Il est huit heures en ce matin lugubre de tempête. Il fait encore nuit et le vent souffle sur le parking. La roulotte est garée... Ils ont enfilé les costumes et ils ont traversé les couloirs de l’établissement « presque incognito ». Quelques rares « passants » effarés rôdent déjà devant les salles de cours... Dans un lycée, les coulisses sont étendues et ouvertes au grand public, curieux du spectacle hallucinant et gratuit.

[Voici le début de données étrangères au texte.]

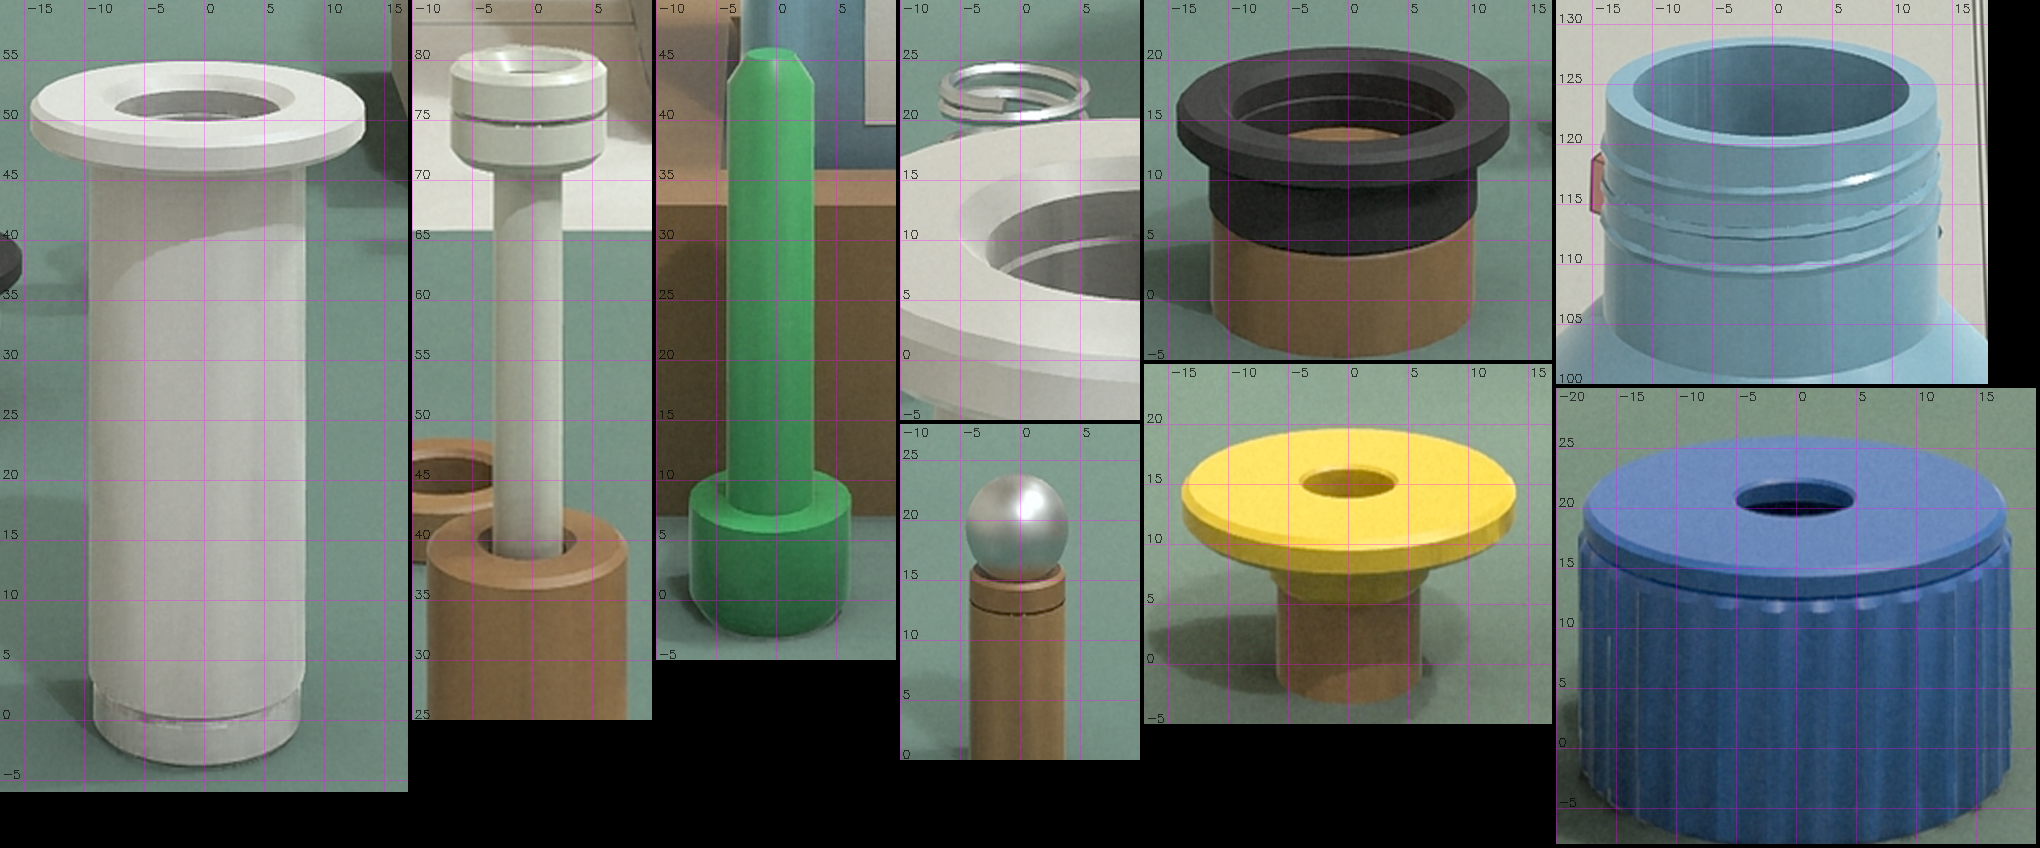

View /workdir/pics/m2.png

Lui, Dominique Bernard, très délicat sur ses chaussures plates, tricotant des jambes pour accentuer la féminité, collants couleur chair montant sur des cuisses non rasées, petit turban rouge dans les cheveux, rouge à lèvres saignant, vernis aux ongles, lourd collier de rubis, boucles d’oreilles et pudique veste trois quart. Elle, Claude Jean, très académique derrière ses lunettes rondes, les cheveux blonds, presque blancs, bien plaqués, le costume serré, les chaussures plates et bien cirées, le visage de marbre qui ne sourit jamais (ne rien montrer de la féminité enfouie...) Derrière l’allure universitaire et la paire de bésicles du conférencier besogneux, on note le regard farouche, décidément pas franc, d’un petit Panurge occupé à semer le trouble dans les jardins de la Sorbonne.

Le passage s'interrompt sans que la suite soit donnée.